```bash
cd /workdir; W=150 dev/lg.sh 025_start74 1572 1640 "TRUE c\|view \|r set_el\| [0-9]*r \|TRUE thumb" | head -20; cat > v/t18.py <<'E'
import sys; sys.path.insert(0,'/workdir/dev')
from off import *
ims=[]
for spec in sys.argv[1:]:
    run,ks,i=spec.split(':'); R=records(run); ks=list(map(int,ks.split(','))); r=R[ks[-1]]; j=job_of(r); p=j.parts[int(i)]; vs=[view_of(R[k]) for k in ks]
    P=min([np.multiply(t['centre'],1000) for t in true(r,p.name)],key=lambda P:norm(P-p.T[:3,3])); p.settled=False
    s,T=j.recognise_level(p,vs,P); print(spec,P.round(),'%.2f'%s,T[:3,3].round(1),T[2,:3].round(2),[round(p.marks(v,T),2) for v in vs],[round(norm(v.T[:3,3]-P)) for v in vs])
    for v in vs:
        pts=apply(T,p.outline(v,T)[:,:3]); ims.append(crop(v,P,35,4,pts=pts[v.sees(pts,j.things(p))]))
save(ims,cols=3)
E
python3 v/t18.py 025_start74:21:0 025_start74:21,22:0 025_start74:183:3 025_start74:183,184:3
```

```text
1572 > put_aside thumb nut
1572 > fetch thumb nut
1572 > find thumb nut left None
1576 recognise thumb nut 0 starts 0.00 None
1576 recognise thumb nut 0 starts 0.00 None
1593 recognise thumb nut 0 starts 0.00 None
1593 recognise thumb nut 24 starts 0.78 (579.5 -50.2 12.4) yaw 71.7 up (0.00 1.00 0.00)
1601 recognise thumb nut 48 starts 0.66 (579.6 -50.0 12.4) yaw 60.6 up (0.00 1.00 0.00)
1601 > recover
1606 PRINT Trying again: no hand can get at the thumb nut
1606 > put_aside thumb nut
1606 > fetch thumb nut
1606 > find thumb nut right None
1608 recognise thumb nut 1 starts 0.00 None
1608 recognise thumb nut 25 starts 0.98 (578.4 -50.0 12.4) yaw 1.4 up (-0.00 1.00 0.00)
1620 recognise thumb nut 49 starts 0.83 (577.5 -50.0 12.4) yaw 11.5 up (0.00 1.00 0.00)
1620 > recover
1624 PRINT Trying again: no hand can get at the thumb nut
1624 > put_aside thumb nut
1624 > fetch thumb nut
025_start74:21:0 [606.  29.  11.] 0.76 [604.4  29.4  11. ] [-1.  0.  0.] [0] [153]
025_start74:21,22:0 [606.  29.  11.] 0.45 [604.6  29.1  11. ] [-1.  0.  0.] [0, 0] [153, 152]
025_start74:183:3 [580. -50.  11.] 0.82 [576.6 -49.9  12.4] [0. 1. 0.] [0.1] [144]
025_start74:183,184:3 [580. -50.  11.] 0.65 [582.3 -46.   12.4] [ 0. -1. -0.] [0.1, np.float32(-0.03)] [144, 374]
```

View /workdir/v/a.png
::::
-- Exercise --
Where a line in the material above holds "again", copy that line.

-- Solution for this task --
1606 PRINT Trying again: no hand can get at the thumb nut
1624 PRINT Trying again: no hand can get at the thumb nut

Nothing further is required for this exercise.